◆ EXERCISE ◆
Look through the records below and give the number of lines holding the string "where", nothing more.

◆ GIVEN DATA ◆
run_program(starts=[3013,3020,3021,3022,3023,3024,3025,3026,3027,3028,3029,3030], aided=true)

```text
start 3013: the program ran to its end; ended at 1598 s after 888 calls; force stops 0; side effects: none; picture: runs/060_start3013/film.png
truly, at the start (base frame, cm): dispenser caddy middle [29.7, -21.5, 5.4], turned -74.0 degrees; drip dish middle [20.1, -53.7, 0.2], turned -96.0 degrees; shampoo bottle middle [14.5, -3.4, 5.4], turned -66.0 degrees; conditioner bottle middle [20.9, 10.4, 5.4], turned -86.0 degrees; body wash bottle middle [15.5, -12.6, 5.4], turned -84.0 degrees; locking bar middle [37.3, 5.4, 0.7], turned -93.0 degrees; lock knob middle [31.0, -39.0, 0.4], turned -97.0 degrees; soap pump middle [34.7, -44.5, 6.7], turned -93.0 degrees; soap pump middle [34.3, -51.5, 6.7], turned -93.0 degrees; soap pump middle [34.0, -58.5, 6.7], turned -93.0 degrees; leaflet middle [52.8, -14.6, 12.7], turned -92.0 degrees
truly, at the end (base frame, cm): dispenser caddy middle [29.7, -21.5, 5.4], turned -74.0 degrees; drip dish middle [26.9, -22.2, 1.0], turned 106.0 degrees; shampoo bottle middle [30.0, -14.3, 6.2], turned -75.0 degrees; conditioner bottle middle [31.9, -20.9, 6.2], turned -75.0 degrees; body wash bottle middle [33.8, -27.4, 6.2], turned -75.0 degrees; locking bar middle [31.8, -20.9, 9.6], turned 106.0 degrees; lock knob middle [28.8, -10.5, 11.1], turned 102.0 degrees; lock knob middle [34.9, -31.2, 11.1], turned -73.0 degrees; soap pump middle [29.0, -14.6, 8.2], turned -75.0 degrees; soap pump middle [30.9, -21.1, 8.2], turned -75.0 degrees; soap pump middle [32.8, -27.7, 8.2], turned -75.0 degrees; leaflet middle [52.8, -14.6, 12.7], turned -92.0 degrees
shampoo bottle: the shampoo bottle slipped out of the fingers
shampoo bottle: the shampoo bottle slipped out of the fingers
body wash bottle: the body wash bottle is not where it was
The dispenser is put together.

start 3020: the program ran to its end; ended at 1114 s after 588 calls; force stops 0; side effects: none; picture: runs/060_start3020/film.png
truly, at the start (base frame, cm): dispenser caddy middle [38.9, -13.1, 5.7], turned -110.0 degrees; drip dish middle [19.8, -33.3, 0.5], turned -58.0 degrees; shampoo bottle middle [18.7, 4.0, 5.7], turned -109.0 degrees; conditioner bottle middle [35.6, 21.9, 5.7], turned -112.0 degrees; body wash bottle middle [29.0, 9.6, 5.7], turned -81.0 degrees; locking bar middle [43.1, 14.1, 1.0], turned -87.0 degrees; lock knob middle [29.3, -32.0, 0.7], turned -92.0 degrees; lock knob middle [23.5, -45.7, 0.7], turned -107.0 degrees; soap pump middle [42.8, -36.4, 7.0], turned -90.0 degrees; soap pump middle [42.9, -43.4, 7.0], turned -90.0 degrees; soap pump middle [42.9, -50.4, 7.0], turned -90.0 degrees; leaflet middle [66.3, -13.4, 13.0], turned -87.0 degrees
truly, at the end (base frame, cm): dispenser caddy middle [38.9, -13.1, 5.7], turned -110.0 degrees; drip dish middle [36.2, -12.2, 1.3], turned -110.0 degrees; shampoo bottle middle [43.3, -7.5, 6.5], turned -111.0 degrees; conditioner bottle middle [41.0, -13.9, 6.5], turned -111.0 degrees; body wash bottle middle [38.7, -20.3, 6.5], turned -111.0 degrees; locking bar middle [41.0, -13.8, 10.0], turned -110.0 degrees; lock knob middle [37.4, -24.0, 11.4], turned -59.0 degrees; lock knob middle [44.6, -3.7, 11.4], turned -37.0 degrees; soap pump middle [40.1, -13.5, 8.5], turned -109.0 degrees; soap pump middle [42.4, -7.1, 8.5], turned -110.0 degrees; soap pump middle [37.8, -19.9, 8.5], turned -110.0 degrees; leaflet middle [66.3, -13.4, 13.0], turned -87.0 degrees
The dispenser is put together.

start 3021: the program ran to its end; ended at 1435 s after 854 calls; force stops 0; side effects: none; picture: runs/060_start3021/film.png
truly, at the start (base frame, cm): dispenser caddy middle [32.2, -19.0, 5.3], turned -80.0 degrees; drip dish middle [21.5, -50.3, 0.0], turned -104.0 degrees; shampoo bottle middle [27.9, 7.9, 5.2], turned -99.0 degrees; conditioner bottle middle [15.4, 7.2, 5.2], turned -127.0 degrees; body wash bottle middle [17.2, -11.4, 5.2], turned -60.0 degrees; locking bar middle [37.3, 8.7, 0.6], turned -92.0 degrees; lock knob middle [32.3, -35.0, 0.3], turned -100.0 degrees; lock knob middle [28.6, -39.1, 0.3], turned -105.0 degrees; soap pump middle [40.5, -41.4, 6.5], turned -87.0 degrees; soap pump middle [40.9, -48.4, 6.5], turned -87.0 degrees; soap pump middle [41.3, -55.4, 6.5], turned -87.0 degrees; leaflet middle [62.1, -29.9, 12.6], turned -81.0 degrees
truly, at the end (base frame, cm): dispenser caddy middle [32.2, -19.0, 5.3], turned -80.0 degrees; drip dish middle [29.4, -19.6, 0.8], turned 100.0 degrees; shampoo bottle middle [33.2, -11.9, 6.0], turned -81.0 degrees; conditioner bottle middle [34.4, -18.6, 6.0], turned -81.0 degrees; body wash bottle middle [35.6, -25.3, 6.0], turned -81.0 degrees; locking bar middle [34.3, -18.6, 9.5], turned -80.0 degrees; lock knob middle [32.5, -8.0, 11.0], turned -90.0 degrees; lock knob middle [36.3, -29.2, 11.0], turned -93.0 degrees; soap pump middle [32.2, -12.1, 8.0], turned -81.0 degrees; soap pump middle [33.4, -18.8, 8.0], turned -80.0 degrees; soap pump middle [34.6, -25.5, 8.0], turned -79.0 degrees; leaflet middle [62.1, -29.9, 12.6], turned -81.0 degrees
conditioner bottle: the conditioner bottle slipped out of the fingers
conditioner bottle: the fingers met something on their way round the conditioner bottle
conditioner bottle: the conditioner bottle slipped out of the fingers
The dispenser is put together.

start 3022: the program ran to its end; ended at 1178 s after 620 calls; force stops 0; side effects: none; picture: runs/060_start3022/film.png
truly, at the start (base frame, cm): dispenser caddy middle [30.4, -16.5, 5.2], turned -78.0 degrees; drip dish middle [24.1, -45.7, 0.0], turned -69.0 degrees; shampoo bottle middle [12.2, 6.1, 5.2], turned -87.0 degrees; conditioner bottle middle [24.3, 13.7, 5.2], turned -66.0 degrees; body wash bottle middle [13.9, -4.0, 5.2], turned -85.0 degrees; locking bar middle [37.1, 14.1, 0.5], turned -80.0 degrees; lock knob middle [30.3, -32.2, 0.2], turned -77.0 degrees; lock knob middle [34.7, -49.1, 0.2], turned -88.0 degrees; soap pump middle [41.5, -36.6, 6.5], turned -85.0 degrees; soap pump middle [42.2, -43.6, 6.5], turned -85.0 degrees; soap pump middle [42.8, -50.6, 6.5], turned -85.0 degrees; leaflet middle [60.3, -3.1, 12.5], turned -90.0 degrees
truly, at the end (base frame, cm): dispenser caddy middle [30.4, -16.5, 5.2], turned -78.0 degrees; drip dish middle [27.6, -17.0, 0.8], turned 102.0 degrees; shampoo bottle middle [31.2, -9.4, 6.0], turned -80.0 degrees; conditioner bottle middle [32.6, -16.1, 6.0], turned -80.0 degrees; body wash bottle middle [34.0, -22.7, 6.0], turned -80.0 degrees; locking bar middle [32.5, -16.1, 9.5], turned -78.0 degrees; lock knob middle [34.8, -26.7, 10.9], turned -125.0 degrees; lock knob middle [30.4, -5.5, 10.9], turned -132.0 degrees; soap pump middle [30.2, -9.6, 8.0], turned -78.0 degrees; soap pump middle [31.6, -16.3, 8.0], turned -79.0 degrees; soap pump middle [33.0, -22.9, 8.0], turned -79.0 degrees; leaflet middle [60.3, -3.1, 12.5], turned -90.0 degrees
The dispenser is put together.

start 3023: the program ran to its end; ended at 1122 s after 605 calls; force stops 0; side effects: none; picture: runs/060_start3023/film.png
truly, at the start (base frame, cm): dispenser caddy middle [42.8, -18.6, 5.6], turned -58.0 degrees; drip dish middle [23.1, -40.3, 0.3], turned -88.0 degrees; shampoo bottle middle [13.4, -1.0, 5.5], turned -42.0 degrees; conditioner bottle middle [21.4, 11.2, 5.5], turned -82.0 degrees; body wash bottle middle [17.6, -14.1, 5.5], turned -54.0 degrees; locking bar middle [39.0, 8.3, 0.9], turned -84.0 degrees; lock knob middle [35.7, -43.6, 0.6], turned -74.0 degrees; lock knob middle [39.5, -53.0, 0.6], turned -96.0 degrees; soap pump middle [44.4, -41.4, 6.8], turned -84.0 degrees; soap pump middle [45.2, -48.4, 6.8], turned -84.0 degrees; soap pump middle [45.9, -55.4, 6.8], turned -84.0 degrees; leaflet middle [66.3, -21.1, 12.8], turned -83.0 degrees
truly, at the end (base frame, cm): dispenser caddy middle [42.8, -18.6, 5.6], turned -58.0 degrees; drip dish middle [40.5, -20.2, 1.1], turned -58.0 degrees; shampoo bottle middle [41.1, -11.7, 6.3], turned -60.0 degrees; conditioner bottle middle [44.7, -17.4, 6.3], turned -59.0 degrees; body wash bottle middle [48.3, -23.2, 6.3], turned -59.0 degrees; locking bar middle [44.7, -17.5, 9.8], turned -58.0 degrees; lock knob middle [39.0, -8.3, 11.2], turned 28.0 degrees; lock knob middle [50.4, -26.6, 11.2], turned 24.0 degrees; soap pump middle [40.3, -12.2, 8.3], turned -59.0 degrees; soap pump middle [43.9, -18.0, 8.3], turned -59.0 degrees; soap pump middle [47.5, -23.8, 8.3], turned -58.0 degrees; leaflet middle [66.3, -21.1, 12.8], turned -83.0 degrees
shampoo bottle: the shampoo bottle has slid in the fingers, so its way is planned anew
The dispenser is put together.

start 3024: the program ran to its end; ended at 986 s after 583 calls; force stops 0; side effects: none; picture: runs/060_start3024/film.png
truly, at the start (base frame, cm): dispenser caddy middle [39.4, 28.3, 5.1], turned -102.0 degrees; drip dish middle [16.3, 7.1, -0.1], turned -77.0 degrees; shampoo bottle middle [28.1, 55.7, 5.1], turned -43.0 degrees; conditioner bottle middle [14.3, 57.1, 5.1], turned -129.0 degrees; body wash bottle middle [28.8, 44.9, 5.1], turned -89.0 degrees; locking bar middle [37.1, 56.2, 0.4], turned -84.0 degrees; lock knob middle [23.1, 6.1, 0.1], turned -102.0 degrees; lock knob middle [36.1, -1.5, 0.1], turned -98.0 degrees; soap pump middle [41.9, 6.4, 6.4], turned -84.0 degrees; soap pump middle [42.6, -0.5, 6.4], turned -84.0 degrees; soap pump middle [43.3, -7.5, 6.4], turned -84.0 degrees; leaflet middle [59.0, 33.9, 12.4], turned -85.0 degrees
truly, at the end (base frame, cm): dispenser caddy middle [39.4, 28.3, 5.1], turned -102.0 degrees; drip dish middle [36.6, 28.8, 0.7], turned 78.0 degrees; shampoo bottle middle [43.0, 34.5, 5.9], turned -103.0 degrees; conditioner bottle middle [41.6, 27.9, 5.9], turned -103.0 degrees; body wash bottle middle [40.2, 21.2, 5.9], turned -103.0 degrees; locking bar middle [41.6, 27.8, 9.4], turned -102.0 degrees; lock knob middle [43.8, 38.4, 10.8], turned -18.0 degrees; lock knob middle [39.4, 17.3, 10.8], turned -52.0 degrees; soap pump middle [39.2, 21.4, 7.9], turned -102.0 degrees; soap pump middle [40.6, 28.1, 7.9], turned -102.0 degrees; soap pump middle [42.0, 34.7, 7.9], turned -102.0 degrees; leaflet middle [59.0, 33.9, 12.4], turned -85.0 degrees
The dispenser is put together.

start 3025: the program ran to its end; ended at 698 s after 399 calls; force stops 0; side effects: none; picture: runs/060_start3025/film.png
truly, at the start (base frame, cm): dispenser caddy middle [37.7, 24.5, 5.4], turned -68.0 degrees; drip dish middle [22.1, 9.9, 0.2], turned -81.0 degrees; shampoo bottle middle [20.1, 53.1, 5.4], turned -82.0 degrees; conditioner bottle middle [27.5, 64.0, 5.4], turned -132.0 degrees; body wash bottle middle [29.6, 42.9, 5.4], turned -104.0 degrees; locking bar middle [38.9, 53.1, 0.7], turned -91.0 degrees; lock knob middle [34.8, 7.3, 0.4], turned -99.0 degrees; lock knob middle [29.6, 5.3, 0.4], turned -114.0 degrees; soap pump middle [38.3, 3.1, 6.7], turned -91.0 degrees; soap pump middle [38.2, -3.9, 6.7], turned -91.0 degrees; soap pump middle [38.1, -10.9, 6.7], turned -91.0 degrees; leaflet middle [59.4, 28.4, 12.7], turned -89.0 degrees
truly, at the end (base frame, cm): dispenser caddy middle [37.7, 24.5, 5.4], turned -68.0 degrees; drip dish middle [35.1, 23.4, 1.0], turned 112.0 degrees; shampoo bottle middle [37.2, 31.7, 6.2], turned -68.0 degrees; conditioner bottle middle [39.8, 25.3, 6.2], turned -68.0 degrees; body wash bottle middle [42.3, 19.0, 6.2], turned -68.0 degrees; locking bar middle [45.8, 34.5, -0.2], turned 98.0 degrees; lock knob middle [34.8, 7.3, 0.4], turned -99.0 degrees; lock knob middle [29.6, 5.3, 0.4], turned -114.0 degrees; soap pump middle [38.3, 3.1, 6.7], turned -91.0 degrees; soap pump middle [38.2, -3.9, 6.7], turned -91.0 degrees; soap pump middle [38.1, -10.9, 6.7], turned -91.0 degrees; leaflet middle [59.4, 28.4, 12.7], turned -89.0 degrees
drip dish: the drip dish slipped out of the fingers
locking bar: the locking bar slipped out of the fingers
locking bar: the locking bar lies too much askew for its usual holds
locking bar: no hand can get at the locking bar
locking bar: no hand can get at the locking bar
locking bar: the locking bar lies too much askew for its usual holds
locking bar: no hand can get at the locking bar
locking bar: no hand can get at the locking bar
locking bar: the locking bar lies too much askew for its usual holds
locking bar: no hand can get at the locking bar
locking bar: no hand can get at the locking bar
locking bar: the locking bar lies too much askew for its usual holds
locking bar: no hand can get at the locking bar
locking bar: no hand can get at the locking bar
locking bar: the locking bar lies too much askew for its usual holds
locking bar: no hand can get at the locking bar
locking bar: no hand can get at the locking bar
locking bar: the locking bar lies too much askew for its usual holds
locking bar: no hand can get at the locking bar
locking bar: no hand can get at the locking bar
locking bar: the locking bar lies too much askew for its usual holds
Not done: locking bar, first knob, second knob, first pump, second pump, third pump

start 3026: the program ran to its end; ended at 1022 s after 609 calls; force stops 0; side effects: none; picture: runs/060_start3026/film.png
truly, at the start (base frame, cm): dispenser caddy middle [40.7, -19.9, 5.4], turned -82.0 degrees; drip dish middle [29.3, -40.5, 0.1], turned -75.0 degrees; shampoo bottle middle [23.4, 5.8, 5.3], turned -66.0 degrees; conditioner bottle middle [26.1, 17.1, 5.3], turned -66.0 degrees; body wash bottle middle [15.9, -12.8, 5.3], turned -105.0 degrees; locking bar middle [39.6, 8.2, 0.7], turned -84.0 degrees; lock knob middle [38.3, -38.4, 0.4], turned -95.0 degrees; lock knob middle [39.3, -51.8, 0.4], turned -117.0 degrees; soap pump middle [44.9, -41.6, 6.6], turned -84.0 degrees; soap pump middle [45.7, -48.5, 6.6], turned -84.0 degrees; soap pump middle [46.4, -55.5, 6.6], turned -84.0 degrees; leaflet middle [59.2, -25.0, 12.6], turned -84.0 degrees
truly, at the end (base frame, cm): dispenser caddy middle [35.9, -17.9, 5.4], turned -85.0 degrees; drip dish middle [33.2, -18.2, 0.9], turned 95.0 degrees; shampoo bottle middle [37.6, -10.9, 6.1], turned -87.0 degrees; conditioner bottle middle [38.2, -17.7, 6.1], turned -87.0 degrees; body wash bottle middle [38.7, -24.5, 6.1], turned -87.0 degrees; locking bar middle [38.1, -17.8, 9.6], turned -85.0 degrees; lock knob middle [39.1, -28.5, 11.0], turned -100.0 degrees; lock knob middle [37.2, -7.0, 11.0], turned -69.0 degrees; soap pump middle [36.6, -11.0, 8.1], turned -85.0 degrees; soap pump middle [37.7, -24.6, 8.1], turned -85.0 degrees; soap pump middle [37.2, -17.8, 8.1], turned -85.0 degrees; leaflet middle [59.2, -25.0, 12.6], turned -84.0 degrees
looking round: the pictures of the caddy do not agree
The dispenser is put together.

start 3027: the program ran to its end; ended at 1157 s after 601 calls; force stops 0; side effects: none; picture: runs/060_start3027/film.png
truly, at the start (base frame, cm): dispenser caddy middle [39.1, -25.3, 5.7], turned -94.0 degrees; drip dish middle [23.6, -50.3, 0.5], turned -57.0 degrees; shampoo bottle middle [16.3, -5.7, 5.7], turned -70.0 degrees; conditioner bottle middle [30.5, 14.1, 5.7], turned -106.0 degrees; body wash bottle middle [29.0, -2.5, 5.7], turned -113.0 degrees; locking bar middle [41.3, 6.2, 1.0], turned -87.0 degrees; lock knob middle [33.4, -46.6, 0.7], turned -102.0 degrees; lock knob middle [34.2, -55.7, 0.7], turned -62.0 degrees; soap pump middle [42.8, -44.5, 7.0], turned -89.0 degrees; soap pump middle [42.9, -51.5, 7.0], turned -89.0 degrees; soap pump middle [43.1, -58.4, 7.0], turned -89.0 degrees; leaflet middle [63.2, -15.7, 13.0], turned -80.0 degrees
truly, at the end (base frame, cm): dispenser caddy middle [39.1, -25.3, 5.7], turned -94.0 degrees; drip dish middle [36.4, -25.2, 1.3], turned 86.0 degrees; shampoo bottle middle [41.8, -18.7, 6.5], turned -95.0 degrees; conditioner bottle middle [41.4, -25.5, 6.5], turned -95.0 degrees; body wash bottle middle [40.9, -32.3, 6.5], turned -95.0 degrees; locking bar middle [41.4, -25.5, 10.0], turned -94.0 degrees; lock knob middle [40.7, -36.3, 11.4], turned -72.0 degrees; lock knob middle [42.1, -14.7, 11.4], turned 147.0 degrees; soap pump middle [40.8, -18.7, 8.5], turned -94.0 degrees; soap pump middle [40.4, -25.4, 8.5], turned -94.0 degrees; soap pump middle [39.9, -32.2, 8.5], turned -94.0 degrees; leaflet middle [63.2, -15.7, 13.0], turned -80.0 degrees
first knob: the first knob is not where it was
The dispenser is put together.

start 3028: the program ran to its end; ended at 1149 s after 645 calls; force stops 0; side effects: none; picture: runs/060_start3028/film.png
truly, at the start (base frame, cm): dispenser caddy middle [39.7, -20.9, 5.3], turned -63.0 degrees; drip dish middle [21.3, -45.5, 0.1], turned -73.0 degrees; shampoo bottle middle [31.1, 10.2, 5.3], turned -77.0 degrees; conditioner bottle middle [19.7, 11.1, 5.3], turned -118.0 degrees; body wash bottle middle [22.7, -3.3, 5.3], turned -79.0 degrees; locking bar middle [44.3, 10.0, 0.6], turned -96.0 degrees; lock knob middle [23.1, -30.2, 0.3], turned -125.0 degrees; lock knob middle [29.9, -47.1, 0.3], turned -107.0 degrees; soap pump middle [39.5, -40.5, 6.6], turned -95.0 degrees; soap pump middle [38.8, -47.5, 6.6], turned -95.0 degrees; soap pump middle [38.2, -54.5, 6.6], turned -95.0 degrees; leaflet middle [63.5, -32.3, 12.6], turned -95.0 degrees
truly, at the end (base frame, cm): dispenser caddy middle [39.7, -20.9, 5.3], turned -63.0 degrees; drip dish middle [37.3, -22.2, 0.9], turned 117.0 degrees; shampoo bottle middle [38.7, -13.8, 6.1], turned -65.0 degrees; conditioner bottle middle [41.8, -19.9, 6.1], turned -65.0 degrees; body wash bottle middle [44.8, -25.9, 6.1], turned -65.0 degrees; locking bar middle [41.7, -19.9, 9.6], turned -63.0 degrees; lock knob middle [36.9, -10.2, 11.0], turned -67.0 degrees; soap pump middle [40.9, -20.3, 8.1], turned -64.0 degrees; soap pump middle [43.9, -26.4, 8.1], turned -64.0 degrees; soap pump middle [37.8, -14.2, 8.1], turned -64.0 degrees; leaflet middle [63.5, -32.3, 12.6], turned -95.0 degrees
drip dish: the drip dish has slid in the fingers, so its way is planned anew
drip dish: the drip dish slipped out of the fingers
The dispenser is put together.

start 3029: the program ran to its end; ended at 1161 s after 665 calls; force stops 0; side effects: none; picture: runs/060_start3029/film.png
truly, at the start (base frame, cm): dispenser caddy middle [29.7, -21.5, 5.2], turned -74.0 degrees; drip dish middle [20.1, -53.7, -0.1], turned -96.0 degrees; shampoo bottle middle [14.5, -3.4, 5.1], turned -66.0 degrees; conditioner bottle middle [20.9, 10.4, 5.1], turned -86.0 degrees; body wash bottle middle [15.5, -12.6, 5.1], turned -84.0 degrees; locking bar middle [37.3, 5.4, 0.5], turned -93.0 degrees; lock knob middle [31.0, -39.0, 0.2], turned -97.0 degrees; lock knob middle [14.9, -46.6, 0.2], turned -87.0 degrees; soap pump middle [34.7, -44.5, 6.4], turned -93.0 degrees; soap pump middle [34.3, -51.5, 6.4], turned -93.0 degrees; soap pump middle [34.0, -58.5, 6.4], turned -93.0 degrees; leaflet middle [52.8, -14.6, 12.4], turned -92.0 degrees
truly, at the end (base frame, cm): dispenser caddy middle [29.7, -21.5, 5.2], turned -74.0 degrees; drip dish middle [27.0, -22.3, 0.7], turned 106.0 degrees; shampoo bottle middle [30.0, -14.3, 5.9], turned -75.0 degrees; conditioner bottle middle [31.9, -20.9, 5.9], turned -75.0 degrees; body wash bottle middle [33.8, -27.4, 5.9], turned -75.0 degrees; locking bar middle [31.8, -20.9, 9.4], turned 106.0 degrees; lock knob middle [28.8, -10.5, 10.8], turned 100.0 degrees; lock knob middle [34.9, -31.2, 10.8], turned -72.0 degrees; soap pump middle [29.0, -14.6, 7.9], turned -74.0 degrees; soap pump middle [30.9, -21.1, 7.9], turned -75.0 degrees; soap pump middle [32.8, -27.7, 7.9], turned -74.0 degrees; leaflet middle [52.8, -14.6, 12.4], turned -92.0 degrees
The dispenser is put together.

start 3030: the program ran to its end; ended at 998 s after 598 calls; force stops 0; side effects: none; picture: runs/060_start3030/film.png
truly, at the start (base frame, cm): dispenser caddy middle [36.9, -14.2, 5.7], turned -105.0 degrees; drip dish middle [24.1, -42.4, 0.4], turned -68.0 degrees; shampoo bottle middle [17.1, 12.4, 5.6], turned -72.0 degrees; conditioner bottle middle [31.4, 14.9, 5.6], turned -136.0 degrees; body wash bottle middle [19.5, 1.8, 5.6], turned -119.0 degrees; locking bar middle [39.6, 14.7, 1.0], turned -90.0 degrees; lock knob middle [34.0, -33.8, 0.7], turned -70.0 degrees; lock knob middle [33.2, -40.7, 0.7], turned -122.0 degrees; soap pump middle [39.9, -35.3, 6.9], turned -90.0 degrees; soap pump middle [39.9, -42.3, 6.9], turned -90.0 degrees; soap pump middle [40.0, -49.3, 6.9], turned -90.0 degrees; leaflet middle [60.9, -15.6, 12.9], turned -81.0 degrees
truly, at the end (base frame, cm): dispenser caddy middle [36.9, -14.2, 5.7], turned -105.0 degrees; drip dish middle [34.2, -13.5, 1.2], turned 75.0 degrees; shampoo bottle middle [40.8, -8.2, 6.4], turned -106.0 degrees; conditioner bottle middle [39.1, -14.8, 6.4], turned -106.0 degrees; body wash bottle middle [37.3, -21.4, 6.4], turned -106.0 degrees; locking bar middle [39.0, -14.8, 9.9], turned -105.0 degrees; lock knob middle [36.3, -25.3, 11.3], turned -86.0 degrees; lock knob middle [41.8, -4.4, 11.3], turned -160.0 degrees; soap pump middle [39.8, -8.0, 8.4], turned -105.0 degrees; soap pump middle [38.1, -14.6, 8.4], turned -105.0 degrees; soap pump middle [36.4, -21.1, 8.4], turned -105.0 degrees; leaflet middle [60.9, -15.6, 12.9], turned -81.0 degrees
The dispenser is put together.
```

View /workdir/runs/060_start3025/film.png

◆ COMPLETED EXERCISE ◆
2